Впрочем, Надя говорила, что в споре Клюев иногда "забывается и начинает говорить как приват-доцент"». (Оба эпизода приведены в мемуарах Э.Г. Герштейн).

Еще теснее сближается Клюев в Москве с Клычковым и его второй женой (с 1930 года) Варварой Горбачевой; они были соседями Мандельштамов по Дому Герцена. «Рюрик Ивнев, Николай Клюев – одно время ежедневные гости» (запись В.Н. Горбачевой от 13 апреля 1931 года). Клюев был крестным отцом их сына Егора (1932-1987). В записях наблюдательной и литературно одаренной Варвары Николаевны встречается несколько ярких штрихов, существенно уточняющих портрет Клюева. Что же особенно бросилось ей в глаза? Процитируем несколько фрагментов.

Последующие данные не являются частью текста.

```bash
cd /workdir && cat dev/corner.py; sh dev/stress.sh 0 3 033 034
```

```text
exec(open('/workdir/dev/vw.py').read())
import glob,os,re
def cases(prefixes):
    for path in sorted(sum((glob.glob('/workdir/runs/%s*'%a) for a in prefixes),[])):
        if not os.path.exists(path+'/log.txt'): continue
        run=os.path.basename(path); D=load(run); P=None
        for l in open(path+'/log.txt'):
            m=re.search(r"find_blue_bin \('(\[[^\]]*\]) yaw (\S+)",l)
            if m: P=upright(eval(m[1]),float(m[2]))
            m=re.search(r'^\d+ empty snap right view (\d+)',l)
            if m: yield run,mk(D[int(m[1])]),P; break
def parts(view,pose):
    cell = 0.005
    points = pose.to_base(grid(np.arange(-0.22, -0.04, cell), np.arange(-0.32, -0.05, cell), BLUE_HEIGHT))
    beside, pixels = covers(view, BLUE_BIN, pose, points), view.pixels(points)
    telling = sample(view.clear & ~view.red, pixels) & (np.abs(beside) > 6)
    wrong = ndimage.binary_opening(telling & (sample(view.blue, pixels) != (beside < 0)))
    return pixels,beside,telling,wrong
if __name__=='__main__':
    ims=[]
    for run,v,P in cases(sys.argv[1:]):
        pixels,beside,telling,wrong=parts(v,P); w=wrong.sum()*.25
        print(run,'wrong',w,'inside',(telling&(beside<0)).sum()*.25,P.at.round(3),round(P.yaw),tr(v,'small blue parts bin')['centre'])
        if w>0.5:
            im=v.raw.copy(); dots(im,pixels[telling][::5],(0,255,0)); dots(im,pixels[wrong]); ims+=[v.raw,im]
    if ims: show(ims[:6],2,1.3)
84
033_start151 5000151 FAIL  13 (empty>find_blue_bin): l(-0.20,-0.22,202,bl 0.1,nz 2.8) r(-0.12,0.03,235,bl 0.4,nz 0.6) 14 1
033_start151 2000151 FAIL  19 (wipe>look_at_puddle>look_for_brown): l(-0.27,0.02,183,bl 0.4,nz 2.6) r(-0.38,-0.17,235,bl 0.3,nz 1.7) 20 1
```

«Николай Клюев – удивительный конгломерат искренности и позы, ханжества и настоящей любви к древлему благочестию, к старой прекрасной Руси. Выдержанная поза, мешающая жить, переходит в добровольные подвижнические вериги на всю жизнь; и все же – своеобразное эпикурейство, любовь к вещам, смакование вещи, знание вещи. Каждую набойку, каждую вышивку, каждую вещь обихода прощупает, оценит. В закрытый распределитель ходит с забавным упоением (Сергей считает закрытый распределитель грехом: вся страна разута-раздета).

Во мне Николай Клюев возбуждает всегда чувство протеста; хочется возражать ему во что бы то ни стало <...>.

Как спорщик Клюев – невозможен.

Спор его лишен всякой диалектики.

С его убеждений его не сдвинешь. Но это неплохо, плохо то, что он во время спора слушает лишь себя. Он продолжает с того места логического своего повествования, на котором остановился сам. Слова собеседника прошли мимо сознания, он их не слышал. Он – монолектик, а не диалектик».

<...>

«Я – Клюеву:

– Николай Алек<сеевич> <...> в Вас и вл<юбиться> н<ель>зя?

– Кому нужно – тот влюбится. Уж какие ко мне дамы приходили: муфты горностаевые, туфельки золотые... Я ведь в Петербурге в лучшие дома вхож. Одна даже ночевать пришла, сибирячка. Пришлось дворника позвать. Я и сейчас у артисток разговляюсь: у Неждановой был, у Голованова. Чистый рай: молельня, лампадочки горят, нестеровские портреты висят <...>

У Клюева – шапка трешником, такая, которую сейчас можно увидеть на пейзанах Станиславского.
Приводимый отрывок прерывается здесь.